Daily Archive for August 22nd, 2003

Instant karma’s gonna getcha!

It was killing me (and professoreric) today at work because jozjozjoz.com was down all day. Ick!

We both had stuff we were dying to blog about & couldn’t. Instead, I text messaged Yoshi, wrote an email to Shelli and then to Genevieve, and bugged everyone on my IM list at work with my incredible news.

That whole dissinvite drama this week really sucked… for anyone who missed it, what happened was that I was banned from going to a party… BANNED!

But, if you believe in karma, the funny thing is that I got an invitation this morning to go to the LA Area Emmys!!! Ok, so this is not the Primetime Emmys (the one with all the celebs) and it’s not Playboy Mansion… but I never imagined I would EVER go to ANY Emmys & it’s kind of cool to be able to say “I’m going to the Emmys!” …AND I’ve been SPECIFICALLY INVITED! (Ha! Had to throw that in there!)

The most amusing part of this turn of events is that the Emmys are happening the EXACT SAME NIGHT/WEEKEND of the party I was banned from. So when people ask why I’m not there, the “middle man” can honestly say “Jocelyn is at the Emmys tonight” instead of “she was banned from coming.”

The thing that sucks is that I had been planning for a while to get to spend some time with Shelli that weekend, but we’ll have to do a raincheck instead.

I’m the saddest kind of workaholic there is…

I overwork myself because I’m afraid that if I’m not busy working, then people will find out how utterly boring, lame, and uninteresting I am.

UPDATE & CLARIFICATION: (Thanks to Sonia for her comment, though!

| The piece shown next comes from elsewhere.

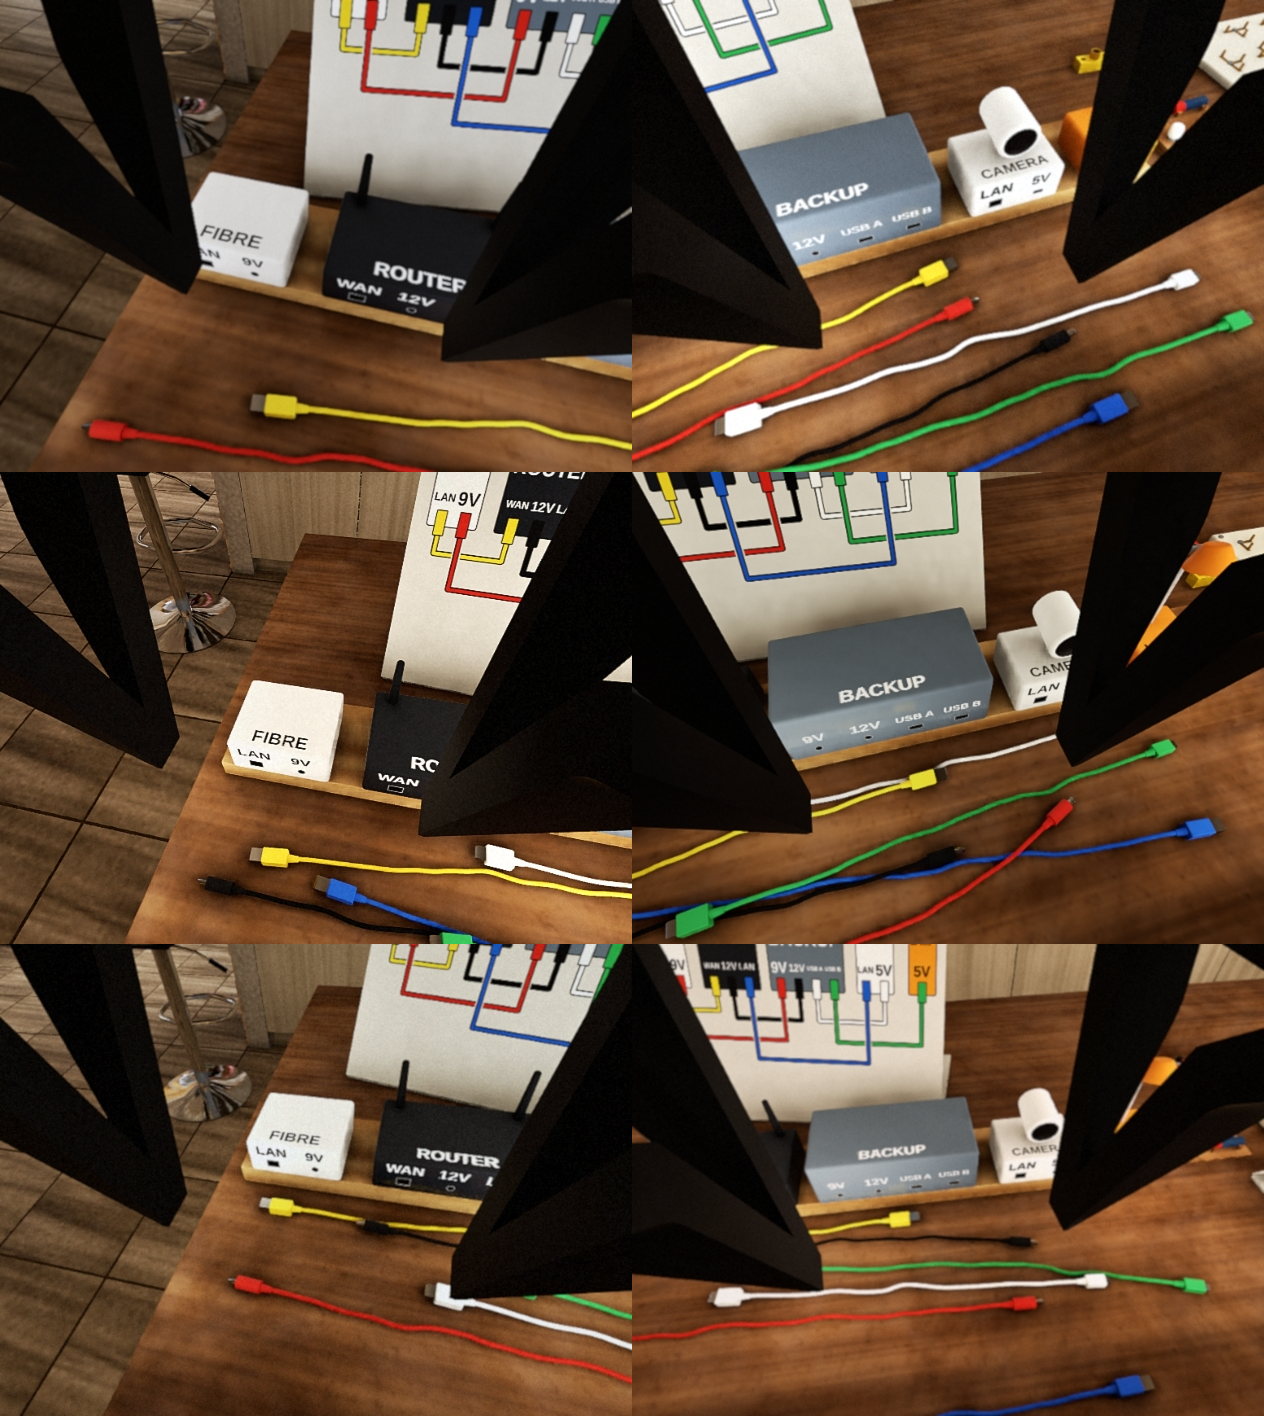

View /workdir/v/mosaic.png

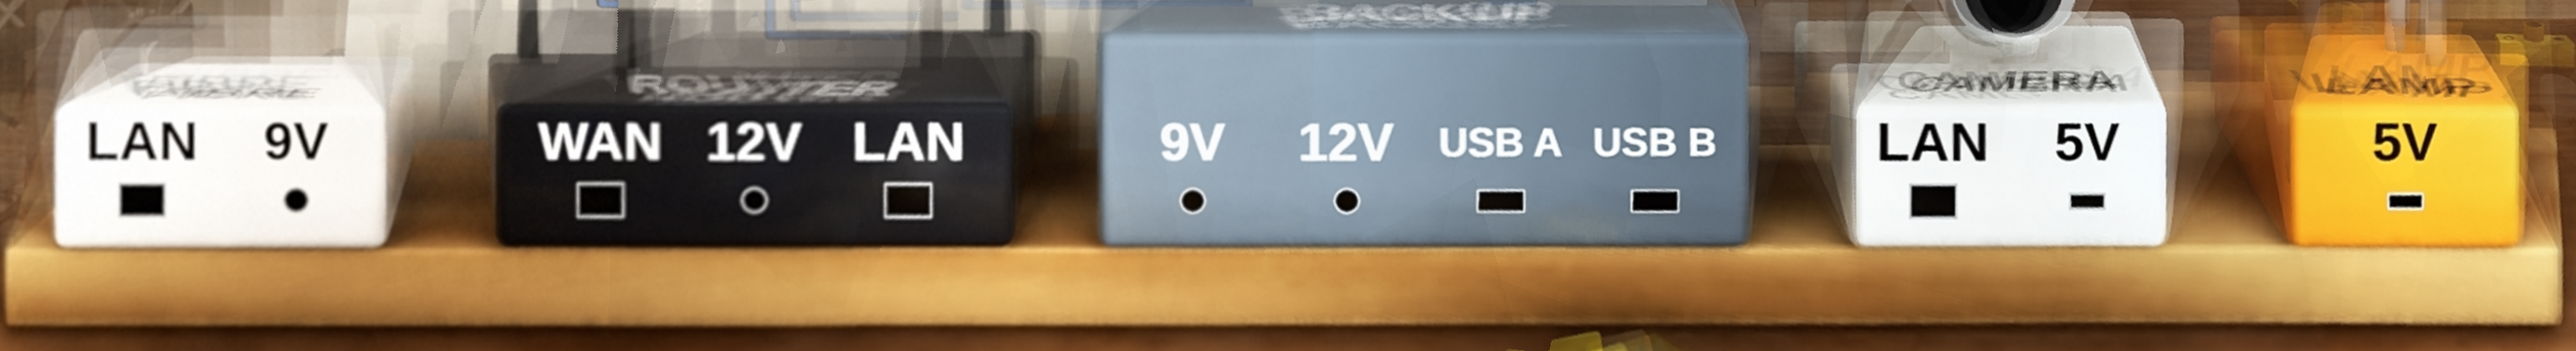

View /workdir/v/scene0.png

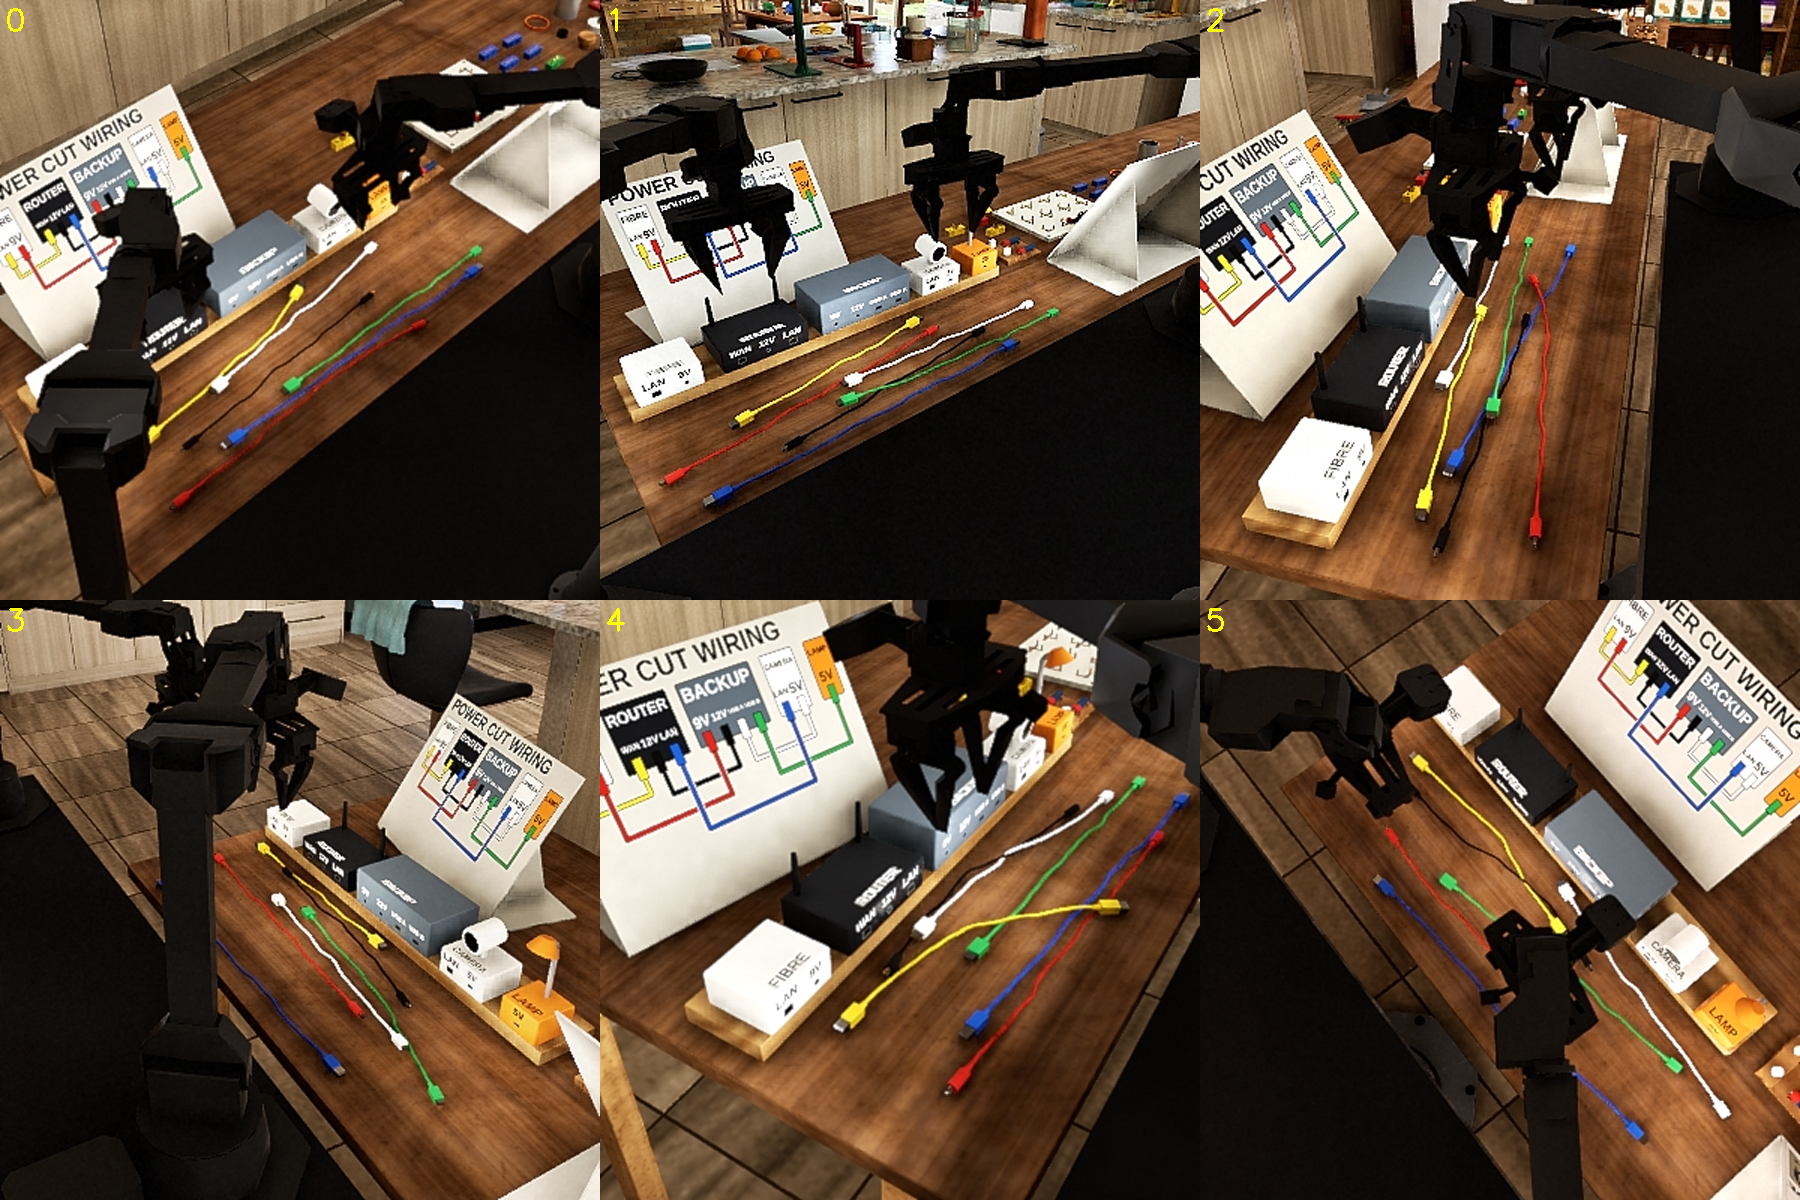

Glad you’re back!)

Whether or not I’m actually boring, lame, or uninteresting is not the point! (While I may joke around and make self-depricating jokes about my life, I do consciously know that I’m not really (that) boring, lame, or uninteresting.)

I made the epiphany that my a large part of my workaholism is rooted in insecurities I have about how others perceive how “great” my life is… making it clear to me for the first time that I don’t work this hard for the money (trust me, it’s not big money), nor the “glory” (trust me, there is none). To my defense, I think this insecurity is combined with a really, really good work ethic, in addition to a desire to achieve/succeed… so *voila!* Workaholic Joz™ is born!